CacheCore
LangChain / LangGraph
CacheCore

LangChain / LangGraph

Cachecore works with LangChain and LangGraph because they use the OpenAI SDK internally. Configure openai_api_base on ChatOpenAI and all LLM calls route through the caching gateway.

LangChain

from langchain_openai import ChatOpenAI

llm = ChatOpenAI(
    model="gpt-5.4-mini",
    openai_api_base="https://api.cachecore.it/v1",
    openai_api_key="cc_live_xxxxx.eyJ...",
)

response = llm.invoke("Classify this support ticket as: billing, technical, or general.")
print(response.content)

LangGraph agents

LangGraph nodes that invoke LLMs benefit from caching automatically. Tool selection, classification, and routing steps repeat frequently across agent runs.

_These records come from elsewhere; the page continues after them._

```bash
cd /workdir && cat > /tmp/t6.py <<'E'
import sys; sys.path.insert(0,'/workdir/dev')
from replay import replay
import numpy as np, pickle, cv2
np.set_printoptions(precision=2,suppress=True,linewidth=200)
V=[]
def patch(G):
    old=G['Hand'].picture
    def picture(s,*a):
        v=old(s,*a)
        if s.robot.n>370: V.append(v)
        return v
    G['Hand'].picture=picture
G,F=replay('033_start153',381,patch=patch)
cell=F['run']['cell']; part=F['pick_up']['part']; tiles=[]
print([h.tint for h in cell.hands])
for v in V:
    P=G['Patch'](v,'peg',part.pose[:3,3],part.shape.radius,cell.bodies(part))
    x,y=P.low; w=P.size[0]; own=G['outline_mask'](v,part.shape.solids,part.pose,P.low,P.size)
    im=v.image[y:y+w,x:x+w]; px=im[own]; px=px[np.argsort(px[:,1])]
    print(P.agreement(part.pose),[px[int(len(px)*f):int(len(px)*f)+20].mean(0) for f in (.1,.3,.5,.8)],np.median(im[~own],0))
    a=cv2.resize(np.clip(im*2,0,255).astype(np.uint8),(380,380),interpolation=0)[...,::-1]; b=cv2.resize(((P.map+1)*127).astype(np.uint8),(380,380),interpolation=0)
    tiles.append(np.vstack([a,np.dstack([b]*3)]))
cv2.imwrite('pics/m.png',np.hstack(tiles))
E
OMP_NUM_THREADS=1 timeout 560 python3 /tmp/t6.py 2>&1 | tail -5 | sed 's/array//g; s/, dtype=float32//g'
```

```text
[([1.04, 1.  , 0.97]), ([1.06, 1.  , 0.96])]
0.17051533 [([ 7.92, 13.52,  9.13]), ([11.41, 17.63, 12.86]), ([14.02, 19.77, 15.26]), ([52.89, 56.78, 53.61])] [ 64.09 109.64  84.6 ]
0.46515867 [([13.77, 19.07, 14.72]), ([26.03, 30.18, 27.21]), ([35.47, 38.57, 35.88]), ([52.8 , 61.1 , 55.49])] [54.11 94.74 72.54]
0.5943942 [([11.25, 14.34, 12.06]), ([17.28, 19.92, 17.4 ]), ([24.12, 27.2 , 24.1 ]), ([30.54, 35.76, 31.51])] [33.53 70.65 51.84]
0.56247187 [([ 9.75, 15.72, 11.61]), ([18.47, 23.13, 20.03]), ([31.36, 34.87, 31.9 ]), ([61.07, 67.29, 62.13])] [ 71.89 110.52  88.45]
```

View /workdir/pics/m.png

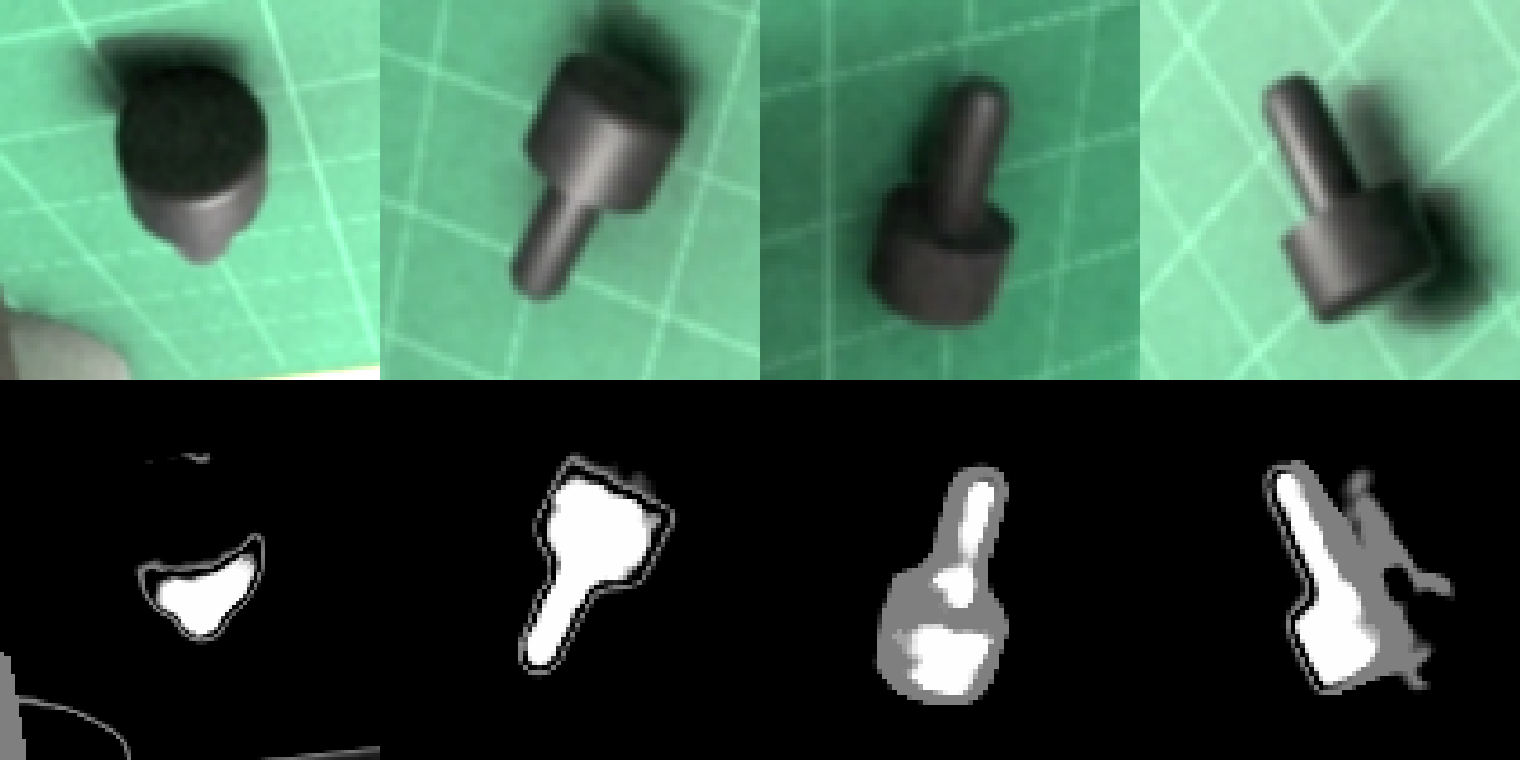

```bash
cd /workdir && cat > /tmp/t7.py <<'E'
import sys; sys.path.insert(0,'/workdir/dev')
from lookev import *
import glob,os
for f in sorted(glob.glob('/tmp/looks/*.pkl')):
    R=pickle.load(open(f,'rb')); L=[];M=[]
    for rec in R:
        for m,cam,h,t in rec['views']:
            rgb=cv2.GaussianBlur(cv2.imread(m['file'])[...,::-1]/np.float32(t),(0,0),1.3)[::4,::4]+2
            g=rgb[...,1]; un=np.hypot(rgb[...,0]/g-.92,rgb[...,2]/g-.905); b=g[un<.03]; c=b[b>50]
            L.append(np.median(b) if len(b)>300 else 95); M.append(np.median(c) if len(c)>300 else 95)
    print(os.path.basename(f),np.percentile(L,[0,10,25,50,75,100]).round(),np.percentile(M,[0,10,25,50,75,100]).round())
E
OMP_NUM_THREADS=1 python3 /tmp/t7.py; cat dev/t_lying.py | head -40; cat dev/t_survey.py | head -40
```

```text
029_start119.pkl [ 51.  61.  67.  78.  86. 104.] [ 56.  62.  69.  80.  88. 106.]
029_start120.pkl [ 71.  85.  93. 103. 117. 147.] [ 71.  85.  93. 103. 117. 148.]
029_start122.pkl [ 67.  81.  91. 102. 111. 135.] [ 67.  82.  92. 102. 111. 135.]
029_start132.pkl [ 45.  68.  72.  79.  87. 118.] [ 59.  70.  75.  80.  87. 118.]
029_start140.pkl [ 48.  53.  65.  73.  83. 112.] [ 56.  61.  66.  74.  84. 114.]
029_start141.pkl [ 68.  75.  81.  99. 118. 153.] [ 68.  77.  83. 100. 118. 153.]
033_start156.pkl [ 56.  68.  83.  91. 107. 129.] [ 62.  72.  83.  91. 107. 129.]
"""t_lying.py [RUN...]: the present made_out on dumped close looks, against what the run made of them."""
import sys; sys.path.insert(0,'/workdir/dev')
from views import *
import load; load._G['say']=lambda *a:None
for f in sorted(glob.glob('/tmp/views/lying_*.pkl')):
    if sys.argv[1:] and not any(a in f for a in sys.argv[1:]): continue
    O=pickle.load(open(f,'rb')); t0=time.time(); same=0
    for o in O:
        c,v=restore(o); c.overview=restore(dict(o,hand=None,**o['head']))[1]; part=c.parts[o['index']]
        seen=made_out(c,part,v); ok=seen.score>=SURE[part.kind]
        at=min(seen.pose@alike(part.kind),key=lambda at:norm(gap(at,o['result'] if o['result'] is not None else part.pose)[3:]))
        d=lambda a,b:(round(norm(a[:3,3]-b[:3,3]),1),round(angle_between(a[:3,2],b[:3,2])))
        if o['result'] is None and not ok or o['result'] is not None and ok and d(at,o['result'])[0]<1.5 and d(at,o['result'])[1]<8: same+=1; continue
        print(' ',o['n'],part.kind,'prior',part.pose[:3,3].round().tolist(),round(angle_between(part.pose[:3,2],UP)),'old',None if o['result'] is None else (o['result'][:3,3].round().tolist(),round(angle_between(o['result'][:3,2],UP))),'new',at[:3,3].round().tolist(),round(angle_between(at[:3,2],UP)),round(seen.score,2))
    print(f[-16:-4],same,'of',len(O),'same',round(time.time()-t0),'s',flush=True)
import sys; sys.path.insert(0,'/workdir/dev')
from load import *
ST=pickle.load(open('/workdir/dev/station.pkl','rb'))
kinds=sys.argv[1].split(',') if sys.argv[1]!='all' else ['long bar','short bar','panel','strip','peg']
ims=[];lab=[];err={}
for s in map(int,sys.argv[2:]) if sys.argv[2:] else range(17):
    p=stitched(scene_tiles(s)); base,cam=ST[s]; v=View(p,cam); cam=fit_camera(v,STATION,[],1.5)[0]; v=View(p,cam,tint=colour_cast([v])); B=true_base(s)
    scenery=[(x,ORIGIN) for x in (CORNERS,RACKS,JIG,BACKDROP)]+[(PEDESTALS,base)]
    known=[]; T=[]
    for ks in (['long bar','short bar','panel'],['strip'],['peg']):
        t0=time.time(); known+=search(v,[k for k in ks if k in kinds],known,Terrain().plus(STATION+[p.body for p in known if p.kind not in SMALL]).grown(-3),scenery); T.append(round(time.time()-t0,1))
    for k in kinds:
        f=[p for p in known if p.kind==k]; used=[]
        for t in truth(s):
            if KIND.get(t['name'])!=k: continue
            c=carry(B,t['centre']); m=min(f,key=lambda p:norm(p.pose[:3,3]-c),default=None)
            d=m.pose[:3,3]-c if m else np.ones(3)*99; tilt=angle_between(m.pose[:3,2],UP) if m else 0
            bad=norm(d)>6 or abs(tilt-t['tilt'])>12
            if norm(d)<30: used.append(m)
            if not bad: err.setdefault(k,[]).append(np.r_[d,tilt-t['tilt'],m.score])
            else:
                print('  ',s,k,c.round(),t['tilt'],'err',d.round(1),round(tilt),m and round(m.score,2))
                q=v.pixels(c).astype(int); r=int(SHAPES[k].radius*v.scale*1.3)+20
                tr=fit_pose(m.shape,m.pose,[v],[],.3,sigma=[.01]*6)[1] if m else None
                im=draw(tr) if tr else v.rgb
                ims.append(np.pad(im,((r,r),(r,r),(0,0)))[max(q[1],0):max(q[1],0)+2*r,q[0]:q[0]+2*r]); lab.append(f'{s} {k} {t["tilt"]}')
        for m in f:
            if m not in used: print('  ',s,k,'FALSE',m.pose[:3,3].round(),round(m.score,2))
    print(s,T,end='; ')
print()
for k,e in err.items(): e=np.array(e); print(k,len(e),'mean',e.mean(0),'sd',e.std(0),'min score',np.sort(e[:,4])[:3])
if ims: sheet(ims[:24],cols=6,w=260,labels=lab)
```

from langchain_openai import ChatOpenAI
from langgraph.graph import StateGraph, END
from typing import TypedDict

llm = ChatOpenAI(
    model="gpt-5.4-mini",
    openai_api_base="https://api.cachecore.it/v1",
    openai_api_key="cc_live_xxxxx.eyJ...",
)

class State(TypedDict):
    ticket: str
    category: str

def classify(state: State) -> State:
    result = llm.invoke(
        f"Classify this ticket as billing, technical, or general: {state['ticket']}"
    )
    return {"category": result.content.strip()}

graph = StateGraph(State)
graph.add_node("classify", classify)
graph.set_entry_point("classify")
graph.add_edge("classify", END)

app = graph.compile()

The classify node caches responses for repeated or similar tickets, saving tokens and latency on every run.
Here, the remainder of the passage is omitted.